As a paraplegic inmate, I have been assigned to hand out checkers and Uno cards in Level 4 daytime recreation areas—housing high-risk inmates—fully exposed to the violence and treachery of prison life. I have been assigned as a building porter, sweeping and mopping from a wheelchair. I worked split shifts wiping tables in the chow hall—a nearly impossible and certainly implausible situation. Before I was handicapped, I had administrative jobs that earned top pay: around $36 a month.

Journalism inside prison walls:

To work my way out of the most despicable prison jobs, I began producing a cell-published newsletter. I sold ads, a network formed and the paper turned into book writing and publishing opportunities. Subsequently, along with other like-minded inmates, we were able to found the Mule Creek Post, an administration-sanctioned newspaper that promotes education and rehabilitation, and allows a few of us assigned, paid jobs. We earn around $28 a month.

Thanks to the Pollen Initiative, an organization that promotes prison journalism, an opportunity with Empowerment Avenue to do social justice reporting—which affects this country’s 1.2 million incarcerated individuals—transpired. I also report for Vanguard Incarcerated Press, an abolitionist paper. Freedom of speech and freedom of the press, although resisted and restrained, does sometimes survive incarceration.

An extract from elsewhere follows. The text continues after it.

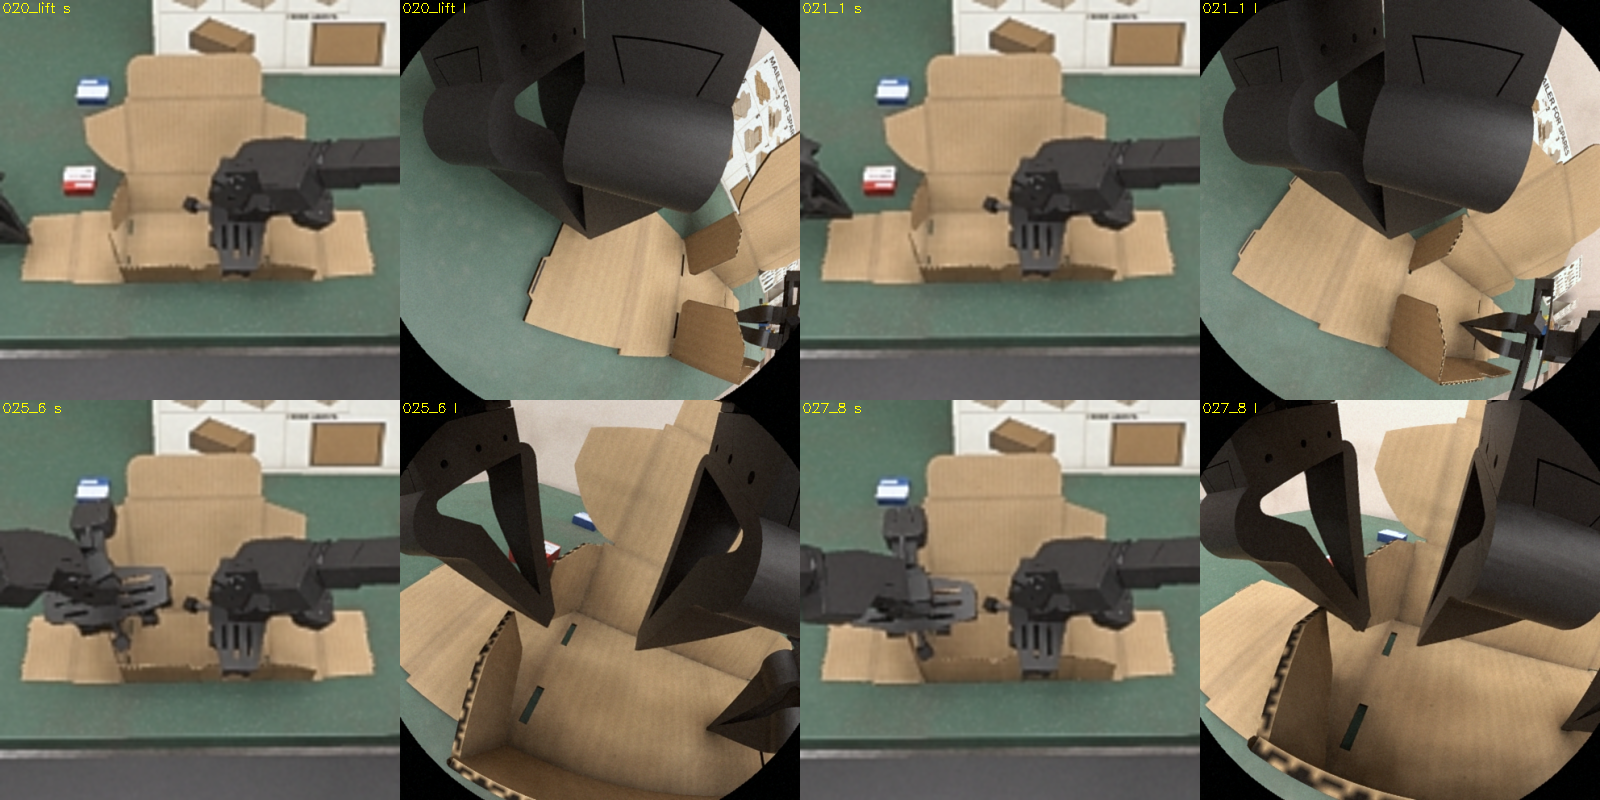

Reporting on social justice issues, I don’t have to look too far for stories. The fact that forced servitude, systemic racism and race-class stratification persists in prison is a reflection of how disenfranchised, disproportionately-affected minorities and their communications are treated and seen in this country. Witnessing and experiencing the ugliness and all-pervading unfairness first-hand is soul-chilling.

Election Night:

Heading into Election Night, there was an electricity in the air around Mule Creek State Prison. Here was a chance to move away from a past of race and class inequity and toward ideals that embrace inclusiveness, fairness, diversity and humanity. As the evening progressed and the electoral map bled red over blue however, reality set in.

Not only is America not ready for a woman president, even here in liberal California, voters decided that slavery in the state’s prisons is still acceptable.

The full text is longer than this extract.